C’est la cinquième fois aujourd’hui que je tape sur mon téléphone la série de chiffres à côté du visage souriant de mon amie violoncelliste Tanya. J’attends que l’indicatif du pays +380 soit récupéré. La basse ‘baie’ perce mon oreille. J’espère entendre son alto mélodieux, mais encore une fois une voix mécanique me demande – d’abord en ukrainien puis en anglais – de laisser un message. Désespérément, je parle pour la cinquième fois et passe à WhatsApp. Bien que j’aie déjà laissé des dizaines de ballons verts remplis de demandes, ma demande reste sans réponse.

La pause déjeuner est terminée. Affligés qu’il y ait des explosions au lieu de musique à environ deux mille kilomètres à l’est de notre studio, mes collègues et moi retournons aux pupitres de musique, entre nos mains, Dieu merci, des instruments, pas des armes. Cela faisait longtemps que je ne me sentais plus comme une personne insignifiante que comme un musicien. En espérant que la quatrième symphonie de Carl Nielsen, L’inextinguibleque mon impuissance s’adoucisse, je lève mon alto. Mais ici les dièses et les bémols se disputent, le rythme ressemble bientôt à un régime et la lutte à la portée, pourtant abstraite, ne cesse de m’interroger sur Tanya. Mon pouce droit a des crampes sur la pantoufle. Plutôt que de formuler des phrases, je combats les images télévisées persistantes de sa ville en feu dans ma tête. Qu’est-ce que Nielsen entendait réellement par « L’inextinguible » ?

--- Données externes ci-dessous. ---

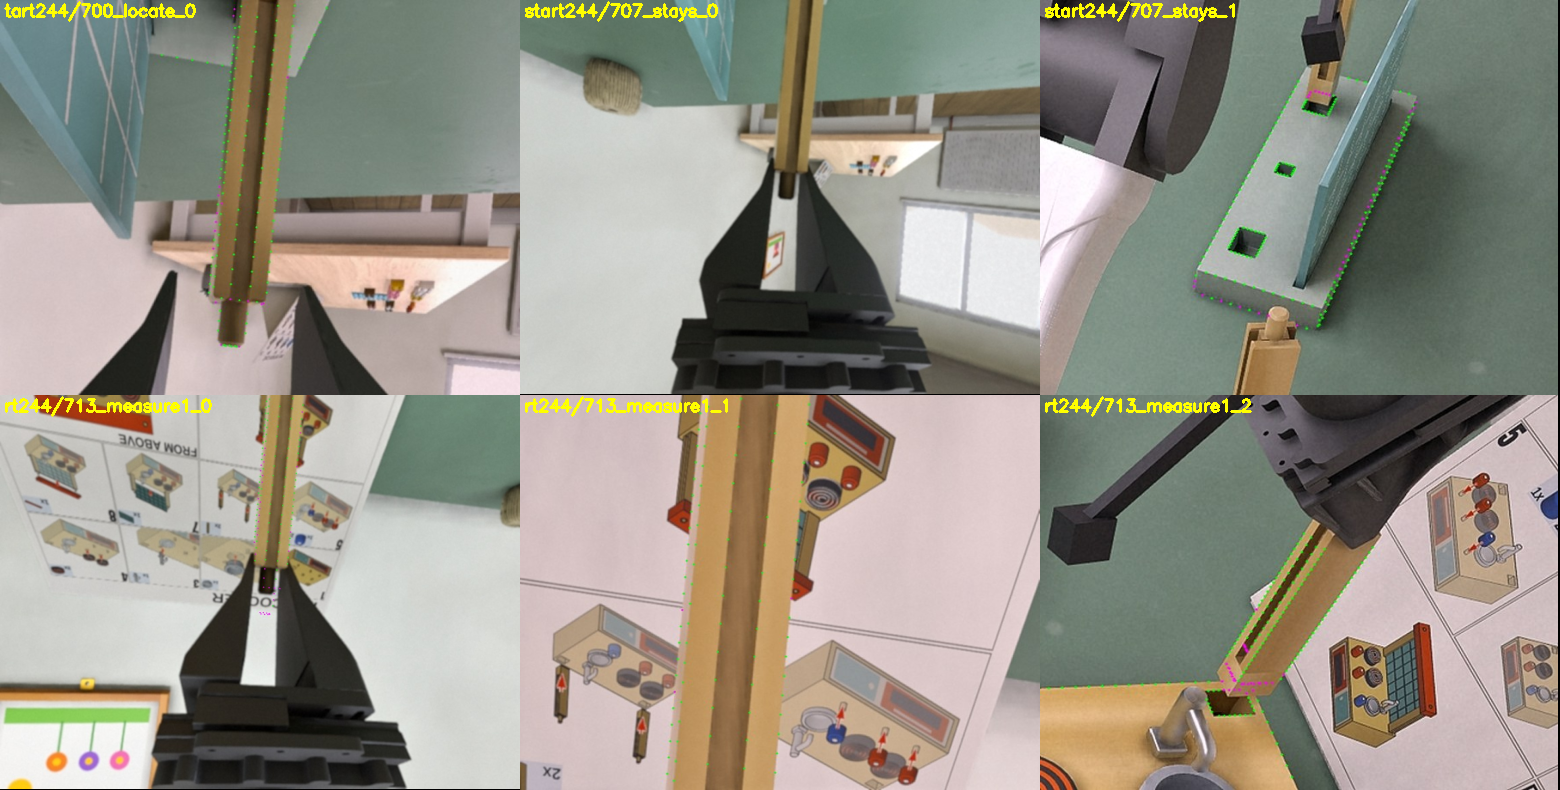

je reste par erreur Expresso jouer où senza vibrato des stands. Et même si je sais que la froideur des cordes métalliques sous mes doigts n’a rien de commun avec les mains nues sur un tank, les notes blanches du lot continuent de me fixer de leurs orbites vides.

Le boom gonflé de deux timbales dans une bataille musicale de titans attire mon attention. Je me retourne. L’exubérance physique des joueurs de timbales, leurs gestes vifs, dissolvent inopinément quelque chose en moi. Enchanté, je me rends compte que Nielsen ne parle pas de l’abstraction en musique mais du pouvoir individuel inextinguible de la volonté de vivre.

Après la répétition, mon alto toujours à la main, j’allume mon téléphone portable. Impatient, je tape sur toutes les icônes. Pas de messagerie vocale, pas de nouvelles. Nielsen résonne encore entre mes oreilles quand je quitte le studio. Dans les escaliers, un son familier de WhatsApp fait bondir mon cœur. Je regarde. Dans la rue je me mets à sangloter, Tanya est vivante.

Ewa Maria Wagner est altiste et écrivain.